Addition of LD alone or in combination with any other treatment resulted in silages with the highest concentrations of acetic acid, between the range of about 2.5% to 3.5%, and more preferably between the range of about 2.96% to 3.01%. While unexpected, one skilled in the art will appreciate that this finding may be due to the high rate of application (about 1×106 cfu/g) of this heterolactic acid bacteria. Moreover, as would be expected because of this finding the high concentration of acetic acid, treatments with LD also had low numbers of yeasts and molds relative to control silage that were less than 2 log cfu/g, and more preferably between the range of about 0 log cfu/g to 2.35 log cfu/g.

The aerobic stability of corn silage was unaffected by PD (about 29 h), LBC (about 37 h), or PD+LBC (about 46 h) although it was numerically greater for treatments containing LBC when compared to control silage (about 29 h). In contrast, all treatments with LD were substantially more stable (greater than 143 h) than control silage.

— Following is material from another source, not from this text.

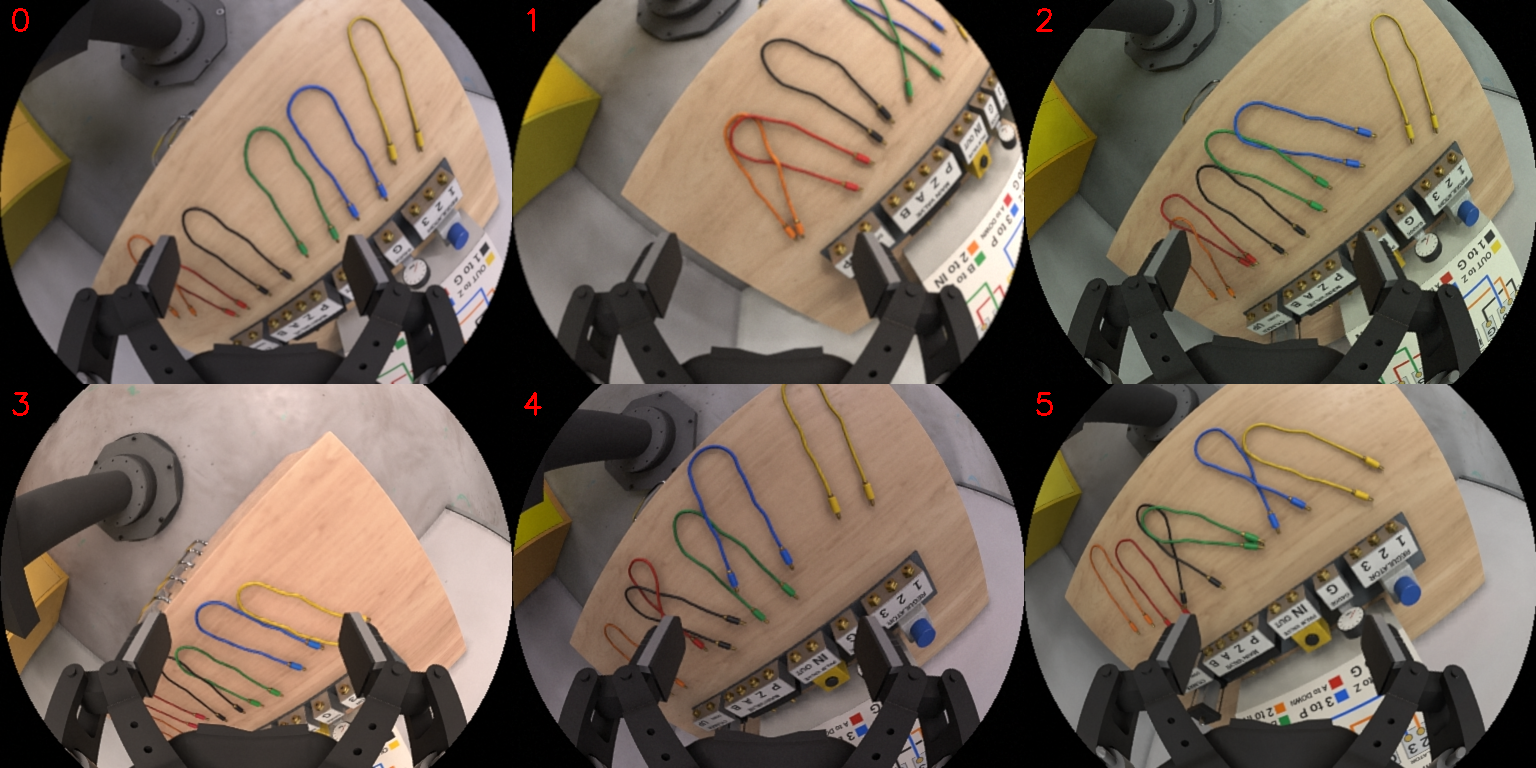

Moreover, the addition of LBC alone, PD alone, or a combination of the two, resulted in the accumulation of propanediol suggesting that the corn silage did not contain epiphytic organisms capable of metabolizing this compound. In contrast, any silage treated with LD alone or in any combination was void of propanediol after 64 days of ensiling clearly showing that this organism can metabolize propanediol. However, increased levels of propionic acid were not found in these silages suggesting that LD converted propanediol to an intermediate form. As a result, all silages treated with LD were extremely stable when exposed to air most likely because of the high concentrations of acetic acid and low numbers of fungi in theses silages.

Thus, and contrary to the prior art which teaches that LD would be able to metabolize propanediol to propionic acid, further treatments that contained LD and PD had no detectable concentrations of propionic acid in the silages with the exception of a very low level found in PD+LBC+LD. Even more surprising was that none of these treatments contained detectable levels of propanediol. While this might be due the mechanism of operation, as discussed supra, a more probable explanation for this finding might be that LD may have taken propanediol to an intermediate metabolite but did not have sufficient time in the 64 days of ensiling to complete the conversion to propionic acid.

A person of ordinary skill in the art will appreciate further features and advantages of the invention based on the above-described embodiments. For example, specific features from any of the embodiments described above as well as in U.S. Pat. No. 6,326,037 to Mann may be incorporated into compositions or methods of the invention in a variety of combinations and subcombinations, as well as features referred to in the claims below which may be implemented by means described herein. Accordingly, the invention is not to be limited by what has been particularly shown and described, except as indicated by the appended claims or those ultimately provided. Any publications and references cited herein are expressly incorporated herein by reference in their entirety.